Gyro Drift And What To Do About It?

Thanks to mobile phones, a wide range of sensors have come down in price to the point, any one can purchase one and make their own devices. Simply by going to Amazon, you can buy gyros, accelerometers and magnetic field sensors for less than 500 yen. 


I purchased a couple of MPU6050 six axis devices. These include a 3 axis gyro and a 3 axis accelerometer. Interfacing is achieved using the I2C bus.

Raspberry PI

I have my trusty Raspberry PI, which allows quick prototyping of many devices.  Below I have connected the gyro and Raspberry PI using the I2C bus. Of course the same is possible using many other boards such as the arduinio. 

Open source software is available for the Raspberry PI, so within 10 or 20 minutes you should be able to get useful data from the gyro and accelerometer.


My objective was to use the gyro data to track the angle/orientation of a devices. I achieved that simply by integrating the outputs of the gyro.

However an issue I stumbled across has been drift.  I tested for drift with my iPhone using an application called Motion Logger. As you can see in the the graph below, the angle steadily drifts over time.
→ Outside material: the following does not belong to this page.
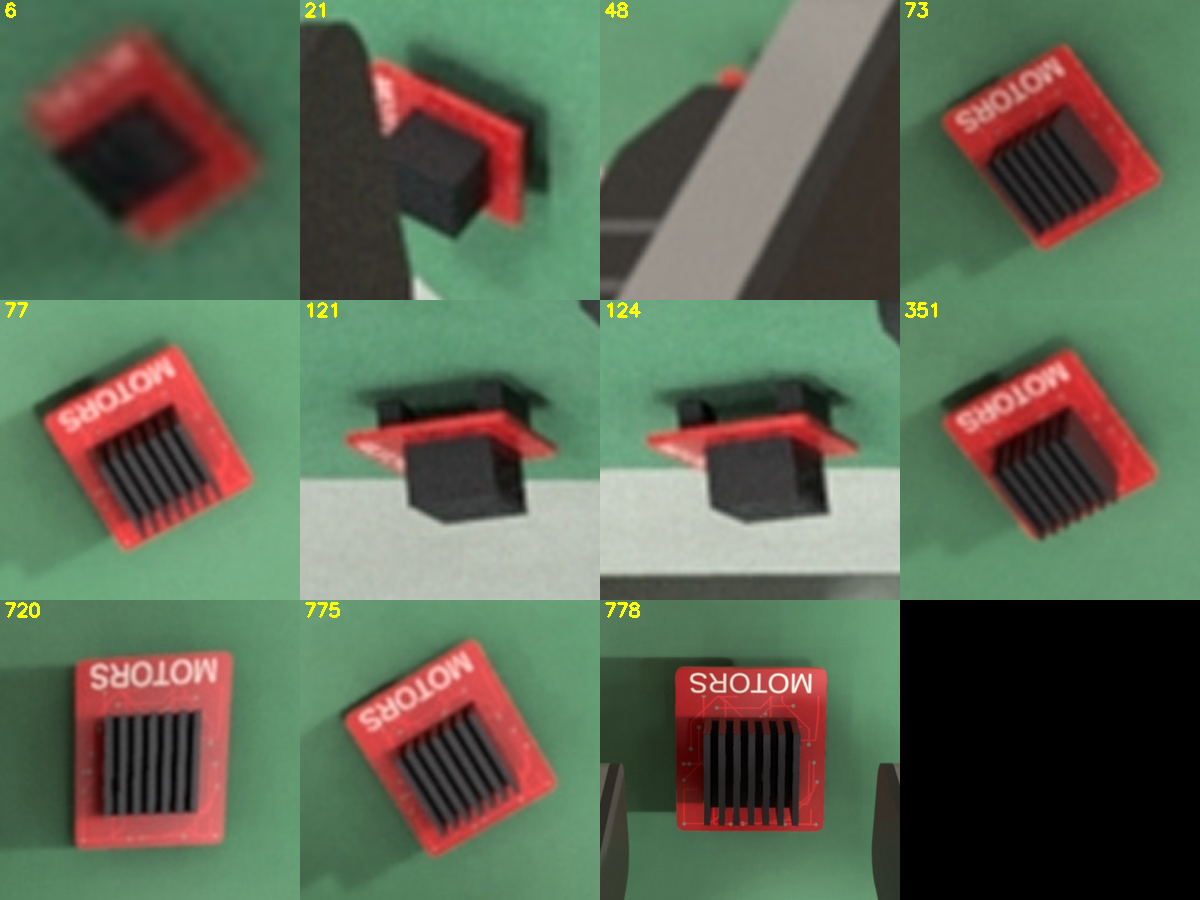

In some cases drift compensation is already included in the hardware or software provided by the manufacturer and it is simply just a case of enabling the calibration.

However it may be beneficial to use the raw data and carry out any drift compensation in software.


There are a number of causes of drift, which are dependent on the gyro device.

  • Under sampling
  • Low frequency drift
  • Temperature based drift
  • Hidden software And Hardware Algorithms


I was using a gyro in a tracking application and found it failed miserably at high speeds. The cause of the problem was simple, the sample rate was simply too low. So before you choose a sample rate, it is a good idea to have an understanding of the dynamics of the system of interest.

Low frequency drift

If you simply place the gyro on a flat surface, over a period of time, output will drift. Over a period of time there will be a DC component, which can be quite significant when calculating the angle from the gyro rate.

Hidden Software & Hardware Algorithms 

A word of caution. Some devices may have automatic calibration settings. I observed this with a Braveridge device, which uses an Invense gyro. I noticed for the first 20 seconds, when the device was static, there was a large drift. After about 20 seconds the data stabilized. After looking at the sensor source code, I noted it was set by default, to calibration.

However this proved quite useful. The calibration only occurred when the device had be static for a period of time. To determine if the device was static it simply used the accelerometer data.

Drift Correction Strategies 

 There are a range of strategies including: 

  1. Sensor Data Fusion
  2. Continuous recalibration 

Sensor Data Fusion 

Simply combine data from multiple sensors to produce a more accurate estimate. A popular technique is the Kalman filter. 

Kalman Filter 

Using a Kalman filter, data from multiple sensors with different noise characteristics can be combined to produce a more accurate estimate. 

Typical combinations are:

  • Magnetic direction and gyro data
  • Acceleration data ( using orientation with respect to gravity) and gyro data
  • All of the above

The basic Kalman filter is linear and assumes noise is Gaussian. There are also extended Kalman filters for non-linear systems and the possibility of noise shaping for non Gaussian noise sources.

Below are some Kalman filter resource links.

  1. Example source code
  2. Kalman filter description
  3. Comparison of complimentary and kalman filters

Complimentary Filter

Another technique, which is popular because it is simple, it also seems to provide adequate estimates is the complimentary filter.

Below is a simple example which combines gyro and accelerometer data. The key is to find the correct ratio, by trial and error. 

angle = 0.98 *(angle+gyro*dt) + 0.02*acc 

Gyro Drift Calibration 

In order to automatically calibrate the gyro, the use of other sensors such as accelerometers is necessary. One method is to monitor the accelerometer.

If no acceleration is detected over a period of time, it is assumed the sensor is not moving. During this period it is assumed the gyro reading is also zero. Any reading which is not zero is assumed to be the drift. The average value over this period is assumed to be the drift.

This works quite well, however significant periods of non movement are necessary. This can range from a  few seconds to up to 20 seconds.

Implementation is relatively easy. Data from the accelerometer is relatively noisey, so some filtering is likely to be required.